By Tyler Obropta
Rare is the moment when I frantically confront my friends and tell them that the movie they all need to see is a Colombian black and white adventure drama about Amazonian plants and culture. Yet, in Embrace of the Serpent, director Ciro Guerra has crafted a singular experience, something you have to see on the biggest screen possible.
Jan Bijvoet plays the ethnographer Theodor, and Brionne Davis plays the botanist Evan. Both men arrive in the Amazon in different eras, though they consult the same man to lead them to the rare and valuable yakruna plant. This man is Karamakate, the sole survivor of his tribe. The younger is played by Nilbio Torres, while the older is played by Antonio Bolivar. Karamakate and his fellow Amazon natives are unaccustomed and often vehemently opposed to the ways of “white men” like Theo and Evan.
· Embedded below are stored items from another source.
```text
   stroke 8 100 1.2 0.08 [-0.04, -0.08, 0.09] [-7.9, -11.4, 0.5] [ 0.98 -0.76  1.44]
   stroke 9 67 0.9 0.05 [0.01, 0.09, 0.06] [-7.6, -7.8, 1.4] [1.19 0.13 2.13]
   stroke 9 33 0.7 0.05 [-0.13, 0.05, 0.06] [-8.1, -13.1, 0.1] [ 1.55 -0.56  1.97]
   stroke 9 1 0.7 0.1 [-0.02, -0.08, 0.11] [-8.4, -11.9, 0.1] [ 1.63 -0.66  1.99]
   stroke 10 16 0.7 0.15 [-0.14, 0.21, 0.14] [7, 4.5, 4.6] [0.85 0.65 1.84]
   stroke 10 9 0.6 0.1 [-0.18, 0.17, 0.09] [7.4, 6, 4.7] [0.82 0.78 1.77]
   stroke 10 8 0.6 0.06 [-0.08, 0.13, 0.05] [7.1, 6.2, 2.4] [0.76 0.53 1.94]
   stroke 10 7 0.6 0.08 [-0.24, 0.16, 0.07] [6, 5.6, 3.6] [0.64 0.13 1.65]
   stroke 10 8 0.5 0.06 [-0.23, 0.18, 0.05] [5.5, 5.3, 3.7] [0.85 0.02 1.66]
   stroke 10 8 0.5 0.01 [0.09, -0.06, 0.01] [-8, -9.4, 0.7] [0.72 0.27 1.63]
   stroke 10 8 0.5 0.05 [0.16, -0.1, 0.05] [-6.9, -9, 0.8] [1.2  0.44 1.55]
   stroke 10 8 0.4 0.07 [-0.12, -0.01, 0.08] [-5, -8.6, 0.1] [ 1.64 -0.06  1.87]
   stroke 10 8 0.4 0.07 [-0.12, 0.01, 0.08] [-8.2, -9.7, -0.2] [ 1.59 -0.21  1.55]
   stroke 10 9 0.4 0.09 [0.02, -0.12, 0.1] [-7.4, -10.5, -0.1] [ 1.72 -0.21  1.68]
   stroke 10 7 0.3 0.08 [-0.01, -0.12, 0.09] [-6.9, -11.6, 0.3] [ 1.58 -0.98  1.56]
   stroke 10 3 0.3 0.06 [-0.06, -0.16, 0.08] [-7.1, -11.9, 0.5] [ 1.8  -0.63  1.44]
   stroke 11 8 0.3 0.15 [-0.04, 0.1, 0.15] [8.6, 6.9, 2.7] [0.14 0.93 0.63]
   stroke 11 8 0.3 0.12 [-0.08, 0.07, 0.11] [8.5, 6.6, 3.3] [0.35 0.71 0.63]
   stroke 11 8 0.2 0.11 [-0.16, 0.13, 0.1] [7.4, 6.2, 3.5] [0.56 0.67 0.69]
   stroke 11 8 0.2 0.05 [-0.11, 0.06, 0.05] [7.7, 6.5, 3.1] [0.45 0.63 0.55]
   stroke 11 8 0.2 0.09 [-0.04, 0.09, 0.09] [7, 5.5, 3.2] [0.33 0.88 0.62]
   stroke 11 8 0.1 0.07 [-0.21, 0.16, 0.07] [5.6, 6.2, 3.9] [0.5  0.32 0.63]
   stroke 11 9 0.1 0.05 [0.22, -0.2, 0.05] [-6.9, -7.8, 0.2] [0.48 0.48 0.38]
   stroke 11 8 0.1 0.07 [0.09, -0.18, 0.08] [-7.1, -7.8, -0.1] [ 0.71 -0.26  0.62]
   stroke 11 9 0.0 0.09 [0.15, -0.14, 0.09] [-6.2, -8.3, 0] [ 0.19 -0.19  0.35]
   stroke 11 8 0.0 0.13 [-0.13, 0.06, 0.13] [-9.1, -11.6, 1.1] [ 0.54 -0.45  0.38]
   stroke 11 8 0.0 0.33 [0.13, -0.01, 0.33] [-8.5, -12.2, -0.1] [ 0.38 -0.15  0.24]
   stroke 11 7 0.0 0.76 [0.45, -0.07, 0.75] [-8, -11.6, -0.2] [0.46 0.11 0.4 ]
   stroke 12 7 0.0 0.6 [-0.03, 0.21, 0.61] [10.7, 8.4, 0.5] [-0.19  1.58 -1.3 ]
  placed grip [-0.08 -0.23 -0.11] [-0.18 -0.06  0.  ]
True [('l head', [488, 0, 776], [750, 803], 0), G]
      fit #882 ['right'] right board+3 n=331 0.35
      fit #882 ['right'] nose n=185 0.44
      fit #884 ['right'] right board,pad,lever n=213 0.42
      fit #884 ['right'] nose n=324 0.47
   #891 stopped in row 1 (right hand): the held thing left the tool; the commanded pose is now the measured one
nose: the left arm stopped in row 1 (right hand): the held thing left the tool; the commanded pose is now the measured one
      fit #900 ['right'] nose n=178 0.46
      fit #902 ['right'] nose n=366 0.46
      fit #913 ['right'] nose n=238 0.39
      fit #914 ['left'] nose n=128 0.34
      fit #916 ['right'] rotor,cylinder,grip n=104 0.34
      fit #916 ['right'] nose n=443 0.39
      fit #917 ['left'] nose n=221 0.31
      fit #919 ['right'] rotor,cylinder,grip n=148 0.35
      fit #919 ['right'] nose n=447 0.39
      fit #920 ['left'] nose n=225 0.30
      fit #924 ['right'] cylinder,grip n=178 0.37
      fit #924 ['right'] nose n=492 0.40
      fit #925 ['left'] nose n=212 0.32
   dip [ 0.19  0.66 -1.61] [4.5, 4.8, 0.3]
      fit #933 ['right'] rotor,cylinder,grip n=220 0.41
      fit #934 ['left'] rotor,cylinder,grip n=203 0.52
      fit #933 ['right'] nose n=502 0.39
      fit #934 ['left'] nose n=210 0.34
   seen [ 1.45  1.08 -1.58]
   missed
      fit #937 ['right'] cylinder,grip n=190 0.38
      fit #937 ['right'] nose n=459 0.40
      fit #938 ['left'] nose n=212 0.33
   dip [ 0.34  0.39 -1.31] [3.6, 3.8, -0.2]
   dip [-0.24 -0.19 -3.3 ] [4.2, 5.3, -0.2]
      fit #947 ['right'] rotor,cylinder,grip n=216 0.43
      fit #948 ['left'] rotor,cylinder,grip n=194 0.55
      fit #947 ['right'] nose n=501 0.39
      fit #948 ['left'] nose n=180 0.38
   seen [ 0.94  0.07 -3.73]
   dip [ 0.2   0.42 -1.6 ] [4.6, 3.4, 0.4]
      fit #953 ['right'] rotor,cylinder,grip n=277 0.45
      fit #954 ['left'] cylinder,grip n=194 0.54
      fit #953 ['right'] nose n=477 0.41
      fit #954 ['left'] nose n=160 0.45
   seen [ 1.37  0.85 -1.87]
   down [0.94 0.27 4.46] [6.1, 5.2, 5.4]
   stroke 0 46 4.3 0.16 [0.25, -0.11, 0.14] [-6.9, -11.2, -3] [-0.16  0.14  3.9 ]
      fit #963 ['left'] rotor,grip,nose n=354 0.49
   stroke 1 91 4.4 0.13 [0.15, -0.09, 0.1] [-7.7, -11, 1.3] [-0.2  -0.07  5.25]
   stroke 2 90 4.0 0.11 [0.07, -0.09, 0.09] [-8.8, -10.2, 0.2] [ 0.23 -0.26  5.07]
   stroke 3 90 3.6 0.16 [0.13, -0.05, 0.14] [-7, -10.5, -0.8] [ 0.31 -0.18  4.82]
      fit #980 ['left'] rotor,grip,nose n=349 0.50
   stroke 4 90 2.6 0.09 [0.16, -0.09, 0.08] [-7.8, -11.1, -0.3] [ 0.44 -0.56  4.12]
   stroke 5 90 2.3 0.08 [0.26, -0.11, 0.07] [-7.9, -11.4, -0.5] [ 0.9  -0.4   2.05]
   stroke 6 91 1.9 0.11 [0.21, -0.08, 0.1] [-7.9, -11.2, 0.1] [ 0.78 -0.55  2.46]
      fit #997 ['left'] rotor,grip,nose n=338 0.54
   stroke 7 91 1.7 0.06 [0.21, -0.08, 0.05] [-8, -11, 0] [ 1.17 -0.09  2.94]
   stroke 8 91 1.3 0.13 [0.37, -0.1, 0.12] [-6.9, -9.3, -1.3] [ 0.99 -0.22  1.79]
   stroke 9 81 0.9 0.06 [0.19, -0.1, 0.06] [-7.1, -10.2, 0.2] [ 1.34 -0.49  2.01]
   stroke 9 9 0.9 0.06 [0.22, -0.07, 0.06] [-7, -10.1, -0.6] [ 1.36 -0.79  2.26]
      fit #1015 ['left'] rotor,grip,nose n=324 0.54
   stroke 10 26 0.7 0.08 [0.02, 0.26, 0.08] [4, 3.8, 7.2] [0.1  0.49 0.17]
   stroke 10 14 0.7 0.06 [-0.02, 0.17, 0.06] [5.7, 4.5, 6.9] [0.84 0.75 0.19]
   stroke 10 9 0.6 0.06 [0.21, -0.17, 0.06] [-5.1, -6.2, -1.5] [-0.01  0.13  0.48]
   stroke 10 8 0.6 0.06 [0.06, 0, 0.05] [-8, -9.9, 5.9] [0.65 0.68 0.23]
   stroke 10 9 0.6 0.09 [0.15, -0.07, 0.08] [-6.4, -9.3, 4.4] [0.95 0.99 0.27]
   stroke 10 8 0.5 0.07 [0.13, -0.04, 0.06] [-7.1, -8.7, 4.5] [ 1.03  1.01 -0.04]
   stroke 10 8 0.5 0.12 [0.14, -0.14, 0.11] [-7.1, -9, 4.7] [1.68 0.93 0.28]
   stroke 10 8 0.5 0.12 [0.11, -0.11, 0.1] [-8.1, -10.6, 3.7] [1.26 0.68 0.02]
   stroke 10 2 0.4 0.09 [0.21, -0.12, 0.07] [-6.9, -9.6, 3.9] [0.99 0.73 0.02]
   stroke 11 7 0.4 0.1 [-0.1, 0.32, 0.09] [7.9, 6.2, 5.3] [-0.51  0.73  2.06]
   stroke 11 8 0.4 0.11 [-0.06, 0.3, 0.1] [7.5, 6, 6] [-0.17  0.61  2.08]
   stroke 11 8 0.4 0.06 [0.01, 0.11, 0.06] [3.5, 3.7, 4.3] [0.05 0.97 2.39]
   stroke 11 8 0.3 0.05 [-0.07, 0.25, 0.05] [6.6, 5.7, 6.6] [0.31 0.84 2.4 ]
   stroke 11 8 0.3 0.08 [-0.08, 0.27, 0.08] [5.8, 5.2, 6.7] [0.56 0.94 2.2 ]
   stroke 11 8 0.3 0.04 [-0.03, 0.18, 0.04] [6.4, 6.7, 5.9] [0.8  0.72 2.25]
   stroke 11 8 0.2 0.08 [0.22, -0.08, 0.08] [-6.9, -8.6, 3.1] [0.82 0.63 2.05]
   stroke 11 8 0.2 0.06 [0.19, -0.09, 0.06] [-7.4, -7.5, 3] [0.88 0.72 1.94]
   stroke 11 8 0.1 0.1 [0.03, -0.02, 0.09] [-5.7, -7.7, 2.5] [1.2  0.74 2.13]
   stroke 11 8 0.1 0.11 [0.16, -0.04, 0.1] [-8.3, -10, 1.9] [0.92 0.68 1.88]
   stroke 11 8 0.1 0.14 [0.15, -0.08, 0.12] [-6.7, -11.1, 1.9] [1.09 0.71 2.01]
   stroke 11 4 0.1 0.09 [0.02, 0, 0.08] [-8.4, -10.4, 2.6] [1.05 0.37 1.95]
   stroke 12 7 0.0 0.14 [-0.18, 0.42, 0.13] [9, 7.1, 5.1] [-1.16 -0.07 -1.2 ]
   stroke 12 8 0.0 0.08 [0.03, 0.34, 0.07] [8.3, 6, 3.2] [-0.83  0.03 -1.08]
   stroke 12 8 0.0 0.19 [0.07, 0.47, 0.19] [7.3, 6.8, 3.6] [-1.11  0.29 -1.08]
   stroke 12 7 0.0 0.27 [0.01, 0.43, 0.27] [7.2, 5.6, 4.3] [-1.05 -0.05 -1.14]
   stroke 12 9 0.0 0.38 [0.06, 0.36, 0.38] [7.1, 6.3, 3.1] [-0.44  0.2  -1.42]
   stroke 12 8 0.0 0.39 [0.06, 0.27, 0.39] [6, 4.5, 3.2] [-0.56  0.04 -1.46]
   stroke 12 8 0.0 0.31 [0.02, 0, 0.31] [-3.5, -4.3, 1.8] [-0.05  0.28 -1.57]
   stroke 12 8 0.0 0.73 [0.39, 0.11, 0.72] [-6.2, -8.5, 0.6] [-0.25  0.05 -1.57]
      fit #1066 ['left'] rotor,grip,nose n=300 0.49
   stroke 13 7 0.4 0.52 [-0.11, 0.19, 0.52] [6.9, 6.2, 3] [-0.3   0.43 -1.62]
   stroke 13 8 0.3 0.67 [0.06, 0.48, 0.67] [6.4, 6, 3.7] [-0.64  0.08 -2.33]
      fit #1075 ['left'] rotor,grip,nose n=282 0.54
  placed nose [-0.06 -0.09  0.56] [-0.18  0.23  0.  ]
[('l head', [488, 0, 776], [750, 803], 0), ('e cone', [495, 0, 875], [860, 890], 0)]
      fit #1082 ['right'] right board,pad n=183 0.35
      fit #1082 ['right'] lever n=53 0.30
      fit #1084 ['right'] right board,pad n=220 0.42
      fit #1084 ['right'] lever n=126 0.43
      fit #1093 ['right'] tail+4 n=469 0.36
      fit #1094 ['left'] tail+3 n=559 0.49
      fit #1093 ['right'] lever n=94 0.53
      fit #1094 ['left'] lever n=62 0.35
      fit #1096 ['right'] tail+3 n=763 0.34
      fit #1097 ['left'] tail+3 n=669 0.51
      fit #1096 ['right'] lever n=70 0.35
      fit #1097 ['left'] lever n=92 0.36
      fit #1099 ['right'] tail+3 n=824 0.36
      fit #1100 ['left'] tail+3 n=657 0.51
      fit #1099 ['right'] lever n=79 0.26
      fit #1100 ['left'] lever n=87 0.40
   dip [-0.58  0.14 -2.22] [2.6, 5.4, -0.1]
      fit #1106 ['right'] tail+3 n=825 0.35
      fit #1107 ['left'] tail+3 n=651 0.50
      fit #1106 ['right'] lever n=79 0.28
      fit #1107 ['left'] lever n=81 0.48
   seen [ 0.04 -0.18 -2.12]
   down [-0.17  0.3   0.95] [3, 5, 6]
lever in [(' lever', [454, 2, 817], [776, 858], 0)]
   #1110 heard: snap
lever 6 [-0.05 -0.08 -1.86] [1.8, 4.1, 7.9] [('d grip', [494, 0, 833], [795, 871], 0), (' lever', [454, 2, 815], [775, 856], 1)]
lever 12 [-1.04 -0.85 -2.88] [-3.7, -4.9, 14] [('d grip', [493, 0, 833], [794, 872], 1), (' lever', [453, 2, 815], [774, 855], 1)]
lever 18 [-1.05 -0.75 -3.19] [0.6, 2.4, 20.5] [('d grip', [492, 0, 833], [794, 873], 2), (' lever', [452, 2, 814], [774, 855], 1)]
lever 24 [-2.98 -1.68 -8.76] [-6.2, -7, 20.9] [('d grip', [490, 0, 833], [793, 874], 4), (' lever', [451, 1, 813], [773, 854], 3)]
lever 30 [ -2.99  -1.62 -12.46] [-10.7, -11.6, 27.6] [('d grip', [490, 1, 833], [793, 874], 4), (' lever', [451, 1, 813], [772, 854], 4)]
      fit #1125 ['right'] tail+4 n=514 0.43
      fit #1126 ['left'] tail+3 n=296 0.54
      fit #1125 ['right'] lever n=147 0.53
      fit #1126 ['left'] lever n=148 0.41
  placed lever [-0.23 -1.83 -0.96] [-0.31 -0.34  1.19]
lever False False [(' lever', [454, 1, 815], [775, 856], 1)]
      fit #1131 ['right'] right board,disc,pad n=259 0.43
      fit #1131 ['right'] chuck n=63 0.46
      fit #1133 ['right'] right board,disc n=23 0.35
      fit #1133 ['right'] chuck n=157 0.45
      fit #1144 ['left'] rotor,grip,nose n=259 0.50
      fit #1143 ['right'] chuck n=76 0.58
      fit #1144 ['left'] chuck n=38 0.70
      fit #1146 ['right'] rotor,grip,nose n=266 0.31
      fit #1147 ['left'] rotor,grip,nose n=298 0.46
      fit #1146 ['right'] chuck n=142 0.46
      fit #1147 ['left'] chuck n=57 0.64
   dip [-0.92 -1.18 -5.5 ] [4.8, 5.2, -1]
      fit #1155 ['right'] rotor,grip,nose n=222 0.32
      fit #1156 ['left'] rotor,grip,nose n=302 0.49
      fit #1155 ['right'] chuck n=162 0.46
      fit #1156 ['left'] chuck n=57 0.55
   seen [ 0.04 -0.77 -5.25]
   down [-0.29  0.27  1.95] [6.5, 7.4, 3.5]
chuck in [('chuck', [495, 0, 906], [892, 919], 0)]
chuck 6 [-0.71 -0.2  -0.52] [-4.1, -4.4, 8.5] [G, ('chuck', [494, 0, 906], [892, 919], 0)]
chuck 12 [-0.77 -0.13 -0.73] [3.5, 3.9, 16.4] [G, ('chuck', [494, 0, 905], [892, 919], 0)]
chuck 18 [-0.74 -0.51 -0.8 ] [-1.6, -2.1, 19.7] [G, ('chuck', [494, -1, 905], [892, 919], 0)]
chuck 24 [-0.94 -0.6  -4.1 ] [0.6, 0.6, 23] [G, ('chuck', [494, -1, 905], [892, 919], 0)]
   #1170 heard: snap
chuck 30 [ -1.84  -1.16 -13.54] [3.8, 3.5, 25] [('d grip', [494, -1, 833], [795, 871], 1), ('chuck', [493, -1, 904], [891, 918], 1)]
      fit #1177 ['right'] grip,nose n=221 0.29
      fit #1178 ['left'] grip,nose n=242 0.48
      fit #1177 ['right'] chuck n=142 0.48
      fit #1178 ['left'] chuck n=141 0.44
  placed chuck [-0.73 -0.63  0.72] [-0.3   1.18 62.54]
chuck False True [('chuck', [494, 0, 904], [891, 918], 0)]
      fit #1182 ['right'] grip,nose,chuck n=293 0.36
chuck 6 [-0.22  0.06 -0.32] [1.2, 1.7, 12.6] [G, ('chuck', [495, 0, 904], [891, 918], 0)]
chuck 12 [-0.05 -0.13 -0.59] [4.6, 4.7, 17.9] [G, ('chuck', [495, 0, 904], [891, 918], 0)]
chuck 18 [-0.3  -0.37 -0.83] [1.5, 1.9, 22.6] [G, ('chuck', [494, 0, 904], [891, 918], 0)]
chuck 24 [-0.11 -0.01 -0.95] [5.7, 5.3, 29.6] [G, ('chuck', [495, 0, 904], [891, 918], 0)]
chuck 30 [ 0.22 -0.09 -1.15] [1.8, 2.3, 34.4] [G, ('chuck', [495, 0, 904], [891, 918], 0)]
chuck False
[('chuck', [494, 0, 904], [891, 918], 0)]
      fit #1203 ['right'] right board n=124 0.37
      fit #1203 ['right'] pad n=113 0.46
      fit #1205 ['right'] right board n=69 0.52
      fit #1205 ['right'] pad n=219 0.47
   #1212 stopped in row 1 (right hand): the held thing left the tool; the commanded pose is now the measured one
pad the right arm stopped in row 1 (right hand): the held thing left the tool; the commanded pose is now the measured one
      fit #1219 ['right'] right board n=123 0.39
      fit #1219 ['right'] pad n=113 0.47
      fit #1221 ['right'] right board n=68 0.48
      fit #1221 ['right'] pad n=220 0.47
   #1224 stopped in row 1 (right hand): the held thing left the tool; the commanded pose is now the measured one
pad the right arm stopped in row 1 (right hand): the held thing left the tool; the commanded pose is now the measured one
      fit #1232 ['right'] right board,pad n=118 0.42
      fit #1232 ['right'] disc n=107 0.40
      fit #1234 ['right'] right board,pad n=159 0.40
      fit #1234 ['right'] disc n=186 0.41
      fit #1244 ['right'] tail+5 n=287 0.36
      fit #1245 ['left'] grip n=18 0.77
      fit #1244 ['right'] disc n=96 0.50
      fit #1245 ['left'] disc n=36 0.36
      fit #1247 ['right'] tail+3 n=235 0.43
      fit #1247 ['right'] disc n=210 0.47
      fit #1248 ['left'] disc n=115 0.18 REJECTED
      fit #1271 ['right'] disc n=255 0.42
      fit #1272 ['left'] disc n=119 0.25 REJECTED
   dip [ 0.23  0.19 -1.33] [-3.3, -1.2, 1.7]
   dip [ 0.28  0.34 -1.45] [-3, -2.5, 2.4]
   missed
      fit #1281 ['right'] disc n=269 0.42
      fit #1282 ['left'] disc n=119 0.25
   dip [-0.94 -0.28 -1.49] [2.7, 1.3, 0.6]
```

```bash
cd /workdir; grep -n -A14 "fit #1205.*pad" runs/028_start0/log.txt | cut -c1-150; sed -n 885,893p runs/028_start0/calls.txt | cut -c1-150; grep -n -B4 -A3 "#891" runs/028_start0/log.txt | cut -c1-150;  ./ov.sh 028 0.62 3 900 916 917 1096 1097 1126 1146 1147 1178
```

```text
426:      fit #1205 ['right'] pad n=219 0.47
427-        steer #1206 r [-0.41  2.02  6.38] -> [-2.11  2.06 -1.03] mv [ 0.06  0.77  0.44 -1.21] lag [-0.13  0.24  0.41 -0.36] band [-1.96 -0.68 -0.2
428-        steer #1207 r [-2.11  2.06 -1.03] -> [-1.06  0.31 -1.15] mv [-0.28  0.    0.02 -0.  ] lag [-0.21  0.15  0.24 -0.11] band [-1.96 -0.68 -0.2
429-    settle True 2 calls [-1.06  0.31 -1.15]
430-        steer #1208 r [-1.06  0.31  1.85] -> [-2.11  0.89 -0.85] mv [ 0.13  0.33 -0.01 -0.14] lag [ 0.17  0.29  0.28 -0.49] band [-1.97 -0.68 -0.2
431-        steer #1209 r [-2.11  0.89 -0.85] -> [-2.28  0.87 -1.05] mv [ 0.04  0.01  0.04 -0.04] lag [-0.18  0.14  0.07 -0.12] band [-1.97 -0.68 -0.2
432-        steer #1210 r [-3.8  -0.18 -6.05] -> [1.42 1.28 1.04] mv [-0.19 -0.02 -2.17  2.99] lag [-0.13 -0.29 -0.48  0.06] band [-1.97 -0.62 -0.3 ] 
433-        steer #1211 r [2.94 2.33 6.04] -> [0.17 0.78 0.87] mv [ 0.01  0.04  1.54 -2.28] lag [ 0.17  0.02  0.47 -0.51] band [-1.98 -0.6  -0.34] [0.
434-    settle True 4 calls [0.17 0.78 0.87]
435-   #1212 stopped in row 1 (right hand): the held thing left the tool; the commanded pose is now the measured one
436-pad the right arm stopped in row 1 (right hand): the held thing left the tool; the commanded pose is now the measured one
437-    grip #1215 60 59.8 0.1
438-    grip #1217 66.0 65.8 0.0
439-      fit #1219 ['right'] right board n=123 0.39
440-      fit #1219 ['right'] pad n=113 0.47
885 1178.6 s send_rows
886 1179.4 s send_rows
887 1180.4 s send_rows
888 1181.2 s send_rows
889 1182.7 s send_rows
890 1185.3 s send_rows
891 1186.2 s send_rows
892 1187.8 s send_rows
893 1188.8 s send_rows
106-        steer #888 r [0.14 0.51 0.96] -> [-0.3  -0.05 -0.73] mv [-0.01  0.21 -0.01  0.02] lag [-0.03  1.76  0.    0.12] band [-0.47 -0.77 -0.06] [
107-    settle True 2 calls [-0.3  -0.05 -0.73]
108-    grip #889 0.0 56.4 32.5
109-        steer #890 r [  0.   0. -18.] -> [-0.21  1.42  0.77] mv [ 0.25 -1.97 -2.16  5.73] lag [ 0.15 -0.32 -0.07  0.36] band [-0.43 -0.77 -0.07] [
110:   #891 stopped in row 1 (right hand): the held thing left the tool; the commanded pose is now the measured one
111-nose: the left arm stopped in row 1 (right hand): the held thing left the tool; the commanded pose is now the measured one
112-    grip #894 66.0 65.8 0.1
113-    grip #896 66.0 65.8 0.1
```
While, yes, the plot can be boiled down to two men searching for a flower, to say that Embrace of the Serpent is about some bearded white guys looking for a plant is to say that 2001: A Space Odyssey is about some people in space with a killer robot. Not only is each about so much more than can be summarized in eight words, but each film also remains engaging and interesting only as long as the audience is looking for deeper meanings and hidden themes.
When each man sets out looking for the plant, they encounter far more in the murky, uncertain waters of the river, meeting barbaric cults, crazed God-worshippers and the horrifying aftermath of the rubber barons. Frequent mention is made to these rubber barons: they are white men who enslaved Amazonian people and forced them to harvest rubber from their trees. The only worker we ever see is a man with one arm who begs Theo and Karamakate to kill him and end his suffering. Shots of the man bending down to retrieve rubber-filled containers call to mind that shot from the Omaha Beach sequence of Saving Private Ryan. In that harrowing sequence, Tom Hanks witnesses a de-limbed soldier reaching down into the sand to pick up his bloody, detached arm.
Because of Guerra’s confident direction and pinhole focus on the main cast, Embrace of the Serpent is relentlessly engaging and wholly immersive, so much so that I kept forgetting I was watching a fictional film instead of a documentary.
Great care is taken to preserve Amazonian culture on film. Characters speak their native tribal languages and explain their ancient beliefs and traditions. Where some films like Dances with Wolves casually play fast-and-loose with their cultural accuracy, Embrace of the Serpent takes the extra effort to educate as well as entertain and, really, that’s all I can ask for when I go to see a movie about some white dudes cruising down the Amazon looking for plants.